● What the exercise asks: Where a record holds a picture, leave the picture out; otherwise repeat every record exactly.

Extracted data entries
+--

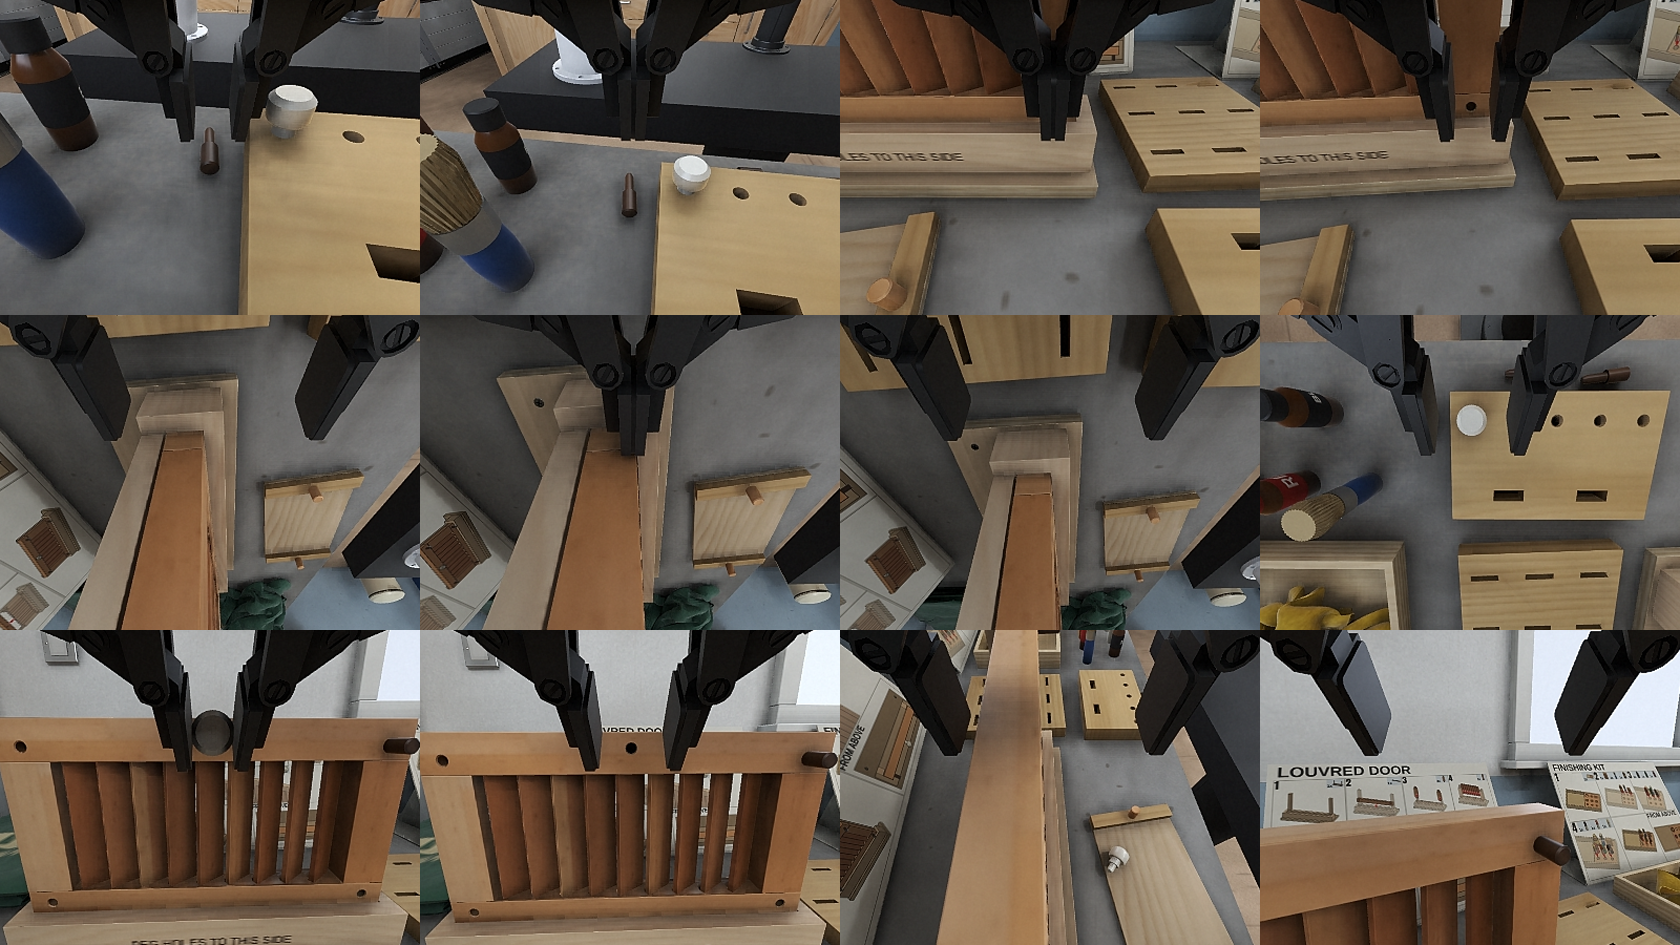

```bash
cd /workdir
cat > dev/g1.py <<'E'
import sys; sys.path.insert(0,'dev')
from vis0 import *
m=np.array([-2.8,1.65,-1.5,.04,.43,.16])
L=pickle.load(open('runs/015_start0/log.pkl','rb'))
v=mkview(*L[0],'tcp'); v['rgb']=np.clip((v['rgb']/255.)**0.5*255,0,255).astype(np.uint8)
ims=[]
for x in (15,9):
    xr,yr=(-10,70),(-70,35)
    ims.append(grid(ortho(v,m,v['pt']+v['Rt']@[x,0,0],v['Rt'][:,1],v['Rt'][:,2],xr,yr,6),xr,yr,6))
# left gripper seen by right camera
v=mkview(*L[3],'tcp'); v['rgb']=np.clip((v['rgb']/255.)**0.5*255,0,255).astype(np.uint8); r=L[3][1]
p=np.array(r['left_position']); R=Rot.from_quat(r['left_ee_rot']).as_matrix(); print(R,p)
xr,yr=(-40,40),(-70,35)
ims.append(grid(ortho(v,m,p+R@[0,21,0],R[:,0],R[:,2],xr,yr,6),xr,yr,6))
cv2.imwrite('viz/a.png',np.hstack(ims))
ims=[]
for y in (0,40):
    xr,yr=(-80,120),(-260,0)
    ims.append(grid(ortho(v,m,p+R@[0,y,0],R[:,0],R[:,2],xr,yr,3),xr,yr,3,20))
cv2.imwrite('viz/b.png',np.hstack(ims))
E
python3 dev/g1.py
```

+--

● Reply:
```bash
cd /workdir
cat > dev/g1.py <<'E'
import sys; sys.path.insert(0,'dev')
from vis0 import *
m=np.array([-2.8,1.65,-1.5,.04,.43,.16])
L=pickle.load(open('runs/015_start0/log.pkl','rb'))
v=mkview(*L[0],'tcp'); v['rgb']=np.clip((v['rgb']/255.)**0.5*255,0,255).astype(np.uint8)
ims=[]
for x in (15,9):
    xr,yr=(-10,70),(-70,35)
    ims.append(grid(ortho(v,m,v['pt']+v['Rt']@[x,0,0],v['Rt'][:,1],v['Rt'][:,2],xr,yr,6),xr,yr,6))
# left gripper seen by right camera
v=mkview(*L[3],'tcp'); v['rgb']=np.clip((v['rgb']/255.)**0.5*255,0,255).astype(np.uint8); r=L[3][1]
p=np.array(r['left_position']); R=Rot.from_quat(r['left_ee_rot']).as_matrix(); print(R,p)
xr,yr=(-40,40),(-70,35)
ims.append(grid(ortho(v,m,p+R@[0,21,0],R[:,0],R[:,2],xr,yr,6),xr,yr,6))
cv2.imwrite('viz/a.png',np.hstack(ims))
ims=[]
for y in (0,40):
    xr,yr=(-80,120),(-260,0)
    ims.append(grid(ortho(v,m,p+R@[0,y,0],R[:,0],R[:,2],xr,yr,3),xr,yr,3,20))
cv2.imwrite('viz/b.png',np.hstack(ims))
E
python3 dev/g1.py
```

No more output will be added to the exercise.